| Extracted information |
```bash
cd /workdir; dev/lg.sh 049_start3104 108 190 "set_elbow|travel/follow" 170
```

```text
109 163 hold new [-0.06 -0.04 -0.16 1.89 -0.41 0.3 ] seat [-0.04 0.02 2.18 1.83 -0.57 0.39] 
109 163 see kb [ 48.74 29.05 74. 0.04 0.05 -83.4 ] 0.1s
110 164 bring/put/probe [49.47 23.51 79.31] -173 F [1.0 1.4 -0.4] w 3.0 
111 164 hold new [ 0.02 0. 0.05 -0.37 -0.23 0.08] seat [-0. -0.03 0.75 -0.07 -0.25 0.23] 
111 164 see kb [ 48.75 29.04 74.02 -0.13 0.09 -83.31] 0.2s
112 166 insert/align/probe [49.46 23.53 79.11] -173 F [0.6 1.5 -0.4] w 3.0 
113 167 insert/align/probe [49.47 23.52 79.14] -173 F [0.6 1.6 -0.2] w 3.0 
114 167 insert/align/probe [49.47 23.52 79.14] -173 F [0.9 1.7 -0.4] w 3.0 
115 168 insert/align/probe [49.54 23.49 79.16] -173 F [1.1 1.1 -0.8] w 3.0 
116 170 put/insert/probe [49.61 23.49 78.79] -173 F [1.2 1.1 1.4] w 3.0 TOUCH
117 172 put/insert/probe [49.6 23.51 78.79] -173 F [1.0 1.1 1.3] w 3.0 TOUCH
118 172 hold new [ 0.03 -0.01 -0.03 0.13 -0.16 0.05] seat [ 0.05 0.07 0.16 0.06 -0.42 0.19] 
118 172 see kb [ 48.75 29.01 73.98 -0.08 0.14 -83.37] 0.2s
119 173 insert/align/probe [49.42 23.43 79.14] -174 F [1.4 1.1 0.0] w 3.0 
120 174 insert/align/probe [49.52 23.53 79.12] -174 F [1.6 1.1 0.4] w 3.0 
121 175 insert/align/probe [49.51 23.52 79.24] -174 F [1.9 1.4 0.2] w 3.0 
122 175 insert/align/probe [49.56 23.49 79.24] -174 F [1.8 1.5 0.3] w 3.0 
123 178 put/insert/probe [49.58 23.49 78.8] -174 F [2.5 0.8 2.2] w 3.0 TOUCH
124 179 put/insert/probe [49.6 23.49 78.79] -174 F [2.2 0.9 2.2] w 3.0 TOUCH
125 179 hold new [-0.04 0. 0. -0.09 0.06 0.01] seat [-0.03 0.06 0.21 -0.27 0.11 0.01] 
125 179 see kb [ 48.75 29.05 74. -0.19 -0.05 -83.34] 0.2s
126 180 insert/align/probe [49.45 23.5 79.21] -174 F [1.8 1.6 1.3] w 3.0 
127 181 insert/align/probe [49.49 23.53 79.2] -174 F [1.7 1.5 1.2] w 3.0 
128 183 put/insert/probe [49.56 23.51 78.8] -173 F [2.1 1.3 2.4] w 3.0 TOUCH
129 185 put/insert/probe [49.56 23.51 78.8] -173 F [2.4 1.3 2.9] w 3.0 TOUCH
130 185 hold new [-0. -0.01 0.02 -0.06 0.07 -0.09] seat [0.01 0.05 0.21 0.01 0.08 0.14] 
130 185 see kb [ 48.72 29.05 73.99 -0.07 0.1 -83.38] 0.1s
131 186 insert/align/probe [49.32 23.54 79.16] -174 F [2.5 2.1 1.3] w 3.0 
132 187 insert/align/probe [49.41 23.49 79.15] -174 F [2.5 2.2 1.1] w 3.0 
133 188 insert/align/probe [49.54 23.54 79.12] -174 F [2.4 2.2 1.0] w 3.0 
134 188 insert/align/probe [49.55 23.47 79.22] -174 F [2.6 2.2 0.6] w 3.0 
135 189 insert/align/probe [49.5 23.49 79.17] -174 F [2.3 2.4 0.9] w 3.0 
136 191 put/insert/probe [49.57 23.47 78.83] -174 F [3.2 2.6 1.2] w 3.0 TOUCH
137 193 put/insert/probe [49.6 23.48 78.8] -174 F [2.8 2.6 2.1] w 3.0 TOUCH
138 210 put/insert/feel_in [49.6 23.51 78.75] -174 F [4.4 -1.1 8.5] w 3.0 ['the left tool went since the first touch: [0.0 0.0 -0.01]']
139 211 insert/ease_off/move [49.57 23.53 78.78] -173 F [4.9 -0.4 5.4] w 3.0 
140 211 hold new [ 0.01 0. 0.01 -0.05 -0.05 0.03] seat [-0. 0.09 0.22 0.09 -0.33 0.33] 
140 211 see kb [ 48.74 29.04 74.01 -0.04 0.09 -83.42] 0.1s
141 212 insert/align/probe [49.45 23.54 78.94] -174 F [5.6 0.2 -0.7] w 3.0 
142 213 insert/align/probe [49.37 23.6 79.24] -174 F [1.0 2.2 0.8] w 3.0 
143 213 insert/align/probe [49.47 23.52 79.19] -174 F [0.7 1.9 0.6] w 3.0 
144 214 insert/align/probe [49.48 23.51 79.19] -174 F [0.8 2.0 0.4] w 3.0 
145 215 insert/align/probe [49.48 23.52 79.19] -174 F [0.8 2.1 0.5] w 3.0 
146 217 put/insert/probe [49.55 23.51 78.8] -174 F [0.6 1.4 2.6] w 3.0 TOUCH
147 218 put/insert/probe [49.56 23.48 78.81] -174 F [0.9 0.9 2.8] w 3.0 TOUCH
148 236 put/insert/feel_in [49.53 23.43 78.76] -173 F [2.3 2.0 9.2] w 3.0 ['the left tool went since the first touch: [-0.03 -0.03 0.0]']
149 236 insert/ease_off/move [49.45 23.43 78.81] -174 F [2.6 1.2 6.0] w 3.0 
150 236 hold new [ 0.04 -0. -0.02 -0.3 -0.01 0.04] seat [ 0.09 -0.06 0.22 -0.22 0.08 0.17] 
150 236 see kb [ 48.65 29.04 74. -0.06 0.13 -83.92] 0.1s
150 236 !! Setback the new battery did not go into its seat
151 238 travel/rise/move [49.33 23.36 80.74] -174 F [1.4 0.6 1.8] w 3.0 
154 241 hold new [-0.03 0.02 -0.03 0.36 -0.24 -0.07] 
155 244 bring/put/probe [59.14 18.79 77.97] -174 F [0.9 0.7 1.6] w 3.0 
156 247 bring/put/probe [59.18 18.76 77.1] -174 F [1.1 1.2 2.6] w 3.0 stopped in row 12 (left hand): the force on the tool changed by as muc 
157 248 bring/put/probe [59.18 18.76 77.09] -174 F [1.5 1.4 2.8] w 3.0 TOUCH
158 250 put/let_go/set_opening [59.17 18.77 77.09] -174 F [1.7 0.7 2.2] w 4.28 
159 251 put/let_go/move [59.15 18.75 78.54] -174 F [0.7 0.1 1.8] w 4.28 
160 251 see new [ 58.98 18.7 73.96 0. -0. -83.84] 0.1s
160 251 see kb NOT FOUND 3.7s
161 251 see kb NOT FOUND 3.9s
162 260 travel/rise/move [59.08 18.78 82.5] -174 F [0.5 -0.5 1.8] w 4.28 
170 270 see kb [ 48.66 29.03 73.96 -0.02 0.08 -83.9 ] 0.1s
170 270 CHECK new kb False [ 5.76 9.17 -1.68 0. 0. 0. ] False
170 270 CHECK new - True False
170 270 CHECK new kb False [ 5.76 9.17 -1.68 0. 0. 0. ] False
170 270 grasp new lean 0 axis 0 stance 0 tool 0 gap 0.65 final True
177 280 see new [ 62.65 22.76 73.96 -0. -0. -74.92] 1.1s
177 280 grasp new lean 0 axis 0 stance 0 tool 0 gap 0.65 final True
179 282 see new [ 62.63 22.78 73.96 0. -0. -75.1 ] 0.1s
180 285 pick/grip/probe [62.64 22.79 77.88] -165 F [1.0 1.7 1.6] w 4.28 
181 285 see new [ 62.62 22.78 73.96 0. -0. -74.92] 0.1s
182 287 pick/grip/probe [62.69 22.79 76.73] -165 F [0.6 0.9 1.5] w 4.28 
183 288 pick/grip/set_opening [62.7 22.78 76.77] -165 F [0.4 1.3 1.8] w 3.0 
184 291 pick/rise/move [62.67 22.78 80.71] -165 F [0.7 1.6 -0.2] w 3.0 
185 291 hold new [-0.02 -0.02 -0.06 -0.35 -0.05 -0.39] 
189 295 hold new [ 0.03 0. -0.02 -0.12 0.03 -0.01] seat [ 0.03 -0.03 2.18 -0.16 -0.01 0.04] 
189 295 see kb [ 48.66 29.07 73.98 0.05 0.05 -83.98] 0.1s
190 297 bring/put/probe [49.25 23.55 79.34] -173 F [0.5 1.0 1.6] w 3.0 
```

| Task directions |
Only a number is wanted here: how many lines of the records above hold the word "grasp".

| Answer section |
2